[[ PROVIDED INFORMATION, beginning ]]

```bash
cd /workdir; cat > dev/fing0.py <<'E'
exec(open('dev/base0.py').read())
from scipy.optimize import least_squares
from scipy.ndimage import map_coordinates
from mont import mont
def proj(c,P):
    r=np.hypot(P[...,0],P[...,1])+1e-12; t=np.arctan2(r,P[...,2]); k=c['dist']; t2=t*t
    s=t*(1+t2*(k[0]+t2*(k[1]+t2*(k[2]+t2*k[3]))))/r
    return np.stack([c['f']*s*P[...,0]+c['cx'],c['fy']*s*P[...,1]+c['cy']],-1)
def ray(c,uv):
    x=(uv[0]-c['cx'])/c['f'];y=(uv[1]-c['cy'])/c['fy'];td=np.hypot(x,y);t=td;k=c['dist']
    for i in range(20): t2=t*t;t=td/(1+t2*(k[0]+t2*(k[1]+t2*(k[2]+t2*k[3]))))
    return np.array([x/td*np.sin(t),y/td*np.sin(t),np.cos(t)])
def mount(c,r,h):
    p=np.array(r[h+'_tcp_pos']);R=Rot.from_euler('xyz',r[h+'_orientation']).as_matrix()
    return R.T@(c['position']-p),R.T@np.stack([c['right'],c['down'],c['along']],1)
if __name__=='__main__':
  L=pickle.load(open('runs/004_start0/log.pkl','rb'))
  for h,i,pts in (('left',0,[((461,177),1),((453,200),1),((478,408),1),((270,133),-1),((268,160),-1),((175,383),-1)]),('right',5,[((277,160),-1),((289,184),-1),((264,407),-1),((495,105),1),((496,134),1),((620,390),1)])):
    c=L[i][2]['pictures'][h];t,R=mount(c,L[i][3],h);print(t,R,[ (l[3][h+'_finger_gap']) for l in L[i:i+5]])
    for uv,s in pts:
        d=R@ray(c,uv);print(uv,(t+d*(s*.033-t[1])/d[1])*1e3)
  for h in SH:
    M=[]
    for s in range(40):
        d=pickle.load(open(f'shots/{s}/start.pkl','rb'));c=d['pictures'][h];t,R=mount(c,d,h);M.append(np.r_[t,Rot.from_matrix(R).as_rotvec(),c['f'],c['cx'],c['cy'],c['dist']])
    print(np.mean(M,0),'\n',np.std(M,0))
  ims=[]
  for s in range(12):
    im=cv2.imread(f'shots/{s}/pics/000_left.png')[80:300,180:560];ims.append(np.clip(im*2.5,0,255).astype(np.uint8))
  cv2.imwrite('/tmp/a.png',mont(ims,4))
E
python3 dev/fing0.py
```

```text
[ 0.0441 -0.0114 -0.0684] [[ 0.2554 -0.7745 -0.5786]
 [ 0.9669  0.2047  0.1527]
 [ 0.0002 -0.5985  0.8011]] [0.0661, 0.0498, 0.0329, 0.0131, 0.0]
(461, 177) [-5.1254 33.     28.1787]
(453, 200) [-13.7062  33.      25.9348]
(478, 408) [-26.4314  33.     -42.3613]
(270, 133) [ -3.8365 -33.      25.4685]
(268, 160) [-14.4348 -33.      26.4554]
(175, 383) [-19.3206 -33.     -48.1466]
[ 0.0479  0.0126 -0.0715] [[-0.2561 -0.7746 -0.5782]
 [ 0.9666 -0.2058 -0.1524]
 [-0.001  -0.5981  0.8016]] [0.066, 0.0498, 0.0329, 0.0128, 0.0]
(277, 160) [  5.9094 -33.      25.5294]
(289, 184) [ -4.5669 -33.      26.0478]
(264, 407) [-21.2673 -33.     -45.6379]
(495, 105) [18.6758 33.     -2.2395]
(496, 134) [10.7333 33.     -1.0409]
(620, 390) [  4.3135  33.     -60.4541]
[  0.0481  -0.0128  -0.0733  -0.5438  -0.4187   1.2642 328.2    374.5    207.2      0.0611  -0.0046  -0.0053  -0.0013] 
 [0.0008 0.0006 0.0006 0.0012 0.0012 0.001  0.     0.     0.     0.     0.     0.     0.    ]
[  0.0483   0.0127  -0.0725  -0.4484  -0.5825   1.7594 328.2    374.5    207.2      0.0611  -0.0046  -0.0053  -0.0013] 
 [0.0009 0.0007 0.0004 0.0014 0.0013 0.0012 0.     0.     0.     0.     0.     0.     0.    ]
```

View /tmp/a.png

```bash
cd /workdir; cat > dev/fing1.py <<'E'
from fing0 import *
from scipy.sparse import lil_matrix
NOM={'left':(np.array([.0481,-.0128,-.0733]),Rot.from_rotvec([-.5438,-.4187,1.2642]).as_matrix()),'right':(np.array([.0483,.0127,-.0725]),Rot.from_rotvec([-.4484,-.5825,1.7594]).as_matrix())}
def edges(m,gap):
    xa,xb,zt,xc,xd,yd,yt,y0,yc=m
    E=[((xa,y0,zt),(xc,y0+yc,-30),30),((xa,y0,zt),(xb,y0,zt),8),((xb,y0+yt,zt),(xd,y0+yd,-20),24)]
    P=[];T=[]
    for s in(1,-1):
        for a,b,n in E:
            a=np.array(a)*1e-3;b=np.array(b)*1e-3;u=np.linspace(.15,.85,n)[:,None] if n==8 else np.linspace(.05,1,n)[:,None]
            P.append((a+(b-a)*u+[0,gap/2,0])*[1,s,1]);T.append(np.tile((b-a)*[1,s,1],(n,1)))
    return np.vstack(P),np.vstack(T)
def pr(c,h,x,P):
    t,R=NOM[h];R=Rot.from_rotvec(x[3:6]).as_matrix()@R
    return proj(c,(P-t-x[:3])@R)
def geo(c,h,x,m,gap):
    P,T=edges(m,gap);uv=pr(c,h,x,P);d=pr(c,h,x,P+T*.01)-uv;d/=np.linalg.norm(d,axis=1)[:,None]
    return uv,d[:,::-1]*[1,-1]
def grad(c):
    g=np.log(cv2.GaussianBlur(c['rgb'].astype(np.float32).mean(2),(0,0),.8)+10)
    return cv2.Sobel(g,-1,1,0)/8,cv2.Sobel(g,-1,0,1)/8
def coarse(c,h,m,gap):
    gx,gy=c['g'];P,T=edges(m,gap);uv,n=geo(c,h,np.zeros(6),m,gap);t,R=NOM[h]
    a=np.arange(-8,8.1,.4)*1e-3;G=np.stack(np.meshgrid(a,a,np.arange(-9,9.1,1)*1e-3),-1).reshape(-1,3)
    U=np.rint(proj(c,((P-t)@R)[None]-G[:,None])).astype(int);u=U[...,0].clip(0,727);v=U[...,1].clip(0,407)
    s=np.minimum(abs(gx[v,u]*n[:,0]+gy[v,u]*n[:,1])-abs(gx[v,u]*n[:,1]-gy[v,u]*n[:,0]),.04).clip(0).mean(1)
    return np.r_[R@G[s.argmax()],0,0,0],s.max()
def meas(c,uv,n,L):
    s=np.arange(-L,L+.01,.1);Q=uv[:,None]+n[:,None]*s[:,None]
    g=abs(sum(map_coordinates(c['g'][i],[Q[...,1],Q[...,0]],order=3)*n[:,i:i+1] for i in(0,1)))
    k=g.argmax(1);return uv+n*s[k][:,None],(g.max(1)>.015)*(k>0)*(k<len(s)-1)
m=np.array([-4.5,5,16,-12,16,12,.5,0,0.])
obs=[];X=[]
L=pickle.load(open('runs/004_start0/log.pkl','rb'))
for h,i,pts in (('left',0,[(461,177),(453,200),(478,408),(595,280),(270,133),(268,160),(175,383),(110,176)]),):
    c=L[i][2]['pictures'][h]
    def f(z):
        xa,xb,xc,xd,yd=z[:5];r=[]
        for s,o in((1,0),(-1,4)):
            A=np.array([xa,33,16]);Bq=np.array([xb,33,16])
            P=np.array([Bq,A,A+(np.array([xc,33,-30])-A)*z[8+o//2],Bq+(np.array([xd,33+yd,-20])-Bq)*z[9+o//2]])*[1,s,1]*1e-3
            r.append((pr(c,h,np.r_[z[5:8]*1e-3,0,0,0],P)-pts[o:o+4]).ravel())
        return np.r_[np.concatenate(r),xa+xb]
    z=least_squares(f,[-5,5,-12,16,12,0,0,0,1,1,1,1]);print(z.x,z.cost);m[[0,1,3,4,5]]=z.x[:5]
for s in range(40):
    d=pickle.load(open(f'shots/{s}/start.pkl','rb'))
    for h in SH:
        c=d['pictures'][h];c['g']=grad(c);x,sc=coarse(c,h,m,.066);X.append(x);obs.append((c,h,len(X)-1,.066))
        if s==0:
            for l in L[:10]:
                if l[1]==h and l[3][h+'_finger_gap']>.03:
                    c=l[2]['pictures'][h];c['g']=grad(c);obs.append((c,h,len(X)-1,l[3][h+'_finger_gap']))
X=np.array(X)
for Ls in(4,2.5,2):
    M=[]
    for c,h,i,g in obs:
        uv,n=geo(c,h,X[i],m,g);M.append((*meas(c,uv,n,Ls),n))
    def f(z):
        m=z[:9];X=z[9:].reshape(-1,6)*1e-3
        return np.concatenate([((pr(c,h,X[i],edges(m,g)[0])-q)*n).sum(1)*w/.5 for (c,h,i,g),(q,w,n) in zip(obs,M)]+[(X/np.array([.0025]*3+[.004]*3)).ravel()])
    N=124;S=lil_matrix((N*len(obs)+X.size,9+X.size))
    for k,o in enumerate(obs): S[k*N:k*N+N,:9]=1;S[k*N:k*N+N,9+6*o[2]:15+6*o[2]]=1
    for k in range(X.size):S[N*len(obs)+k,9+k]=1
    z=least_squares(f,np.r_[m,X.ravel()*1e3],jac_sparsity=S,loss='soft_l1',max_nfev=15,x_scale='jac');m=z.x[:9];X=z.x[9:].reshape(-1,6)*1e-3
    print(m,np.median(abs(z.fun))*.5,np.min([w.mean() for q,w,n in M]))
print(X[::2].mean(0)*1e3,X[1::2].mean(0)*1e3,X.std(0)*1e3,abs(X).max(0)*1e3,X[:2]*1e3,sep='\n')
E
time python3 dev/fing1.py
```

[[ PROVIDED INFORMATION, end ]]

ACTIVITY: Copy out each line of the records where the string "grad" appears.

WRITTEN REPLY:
def grad(c):
        c=d['pictures'][h];c['g']=grad(c);x,sc=coarse(c,h,m,.066);X.append(x);obs.append((c,h,len(X)-1,.066))
                    c=l[2]['pictures'][h];c['g']=grad(c);obs.append((c,h,len(X)-1,l[3][h+'_finger_gap']))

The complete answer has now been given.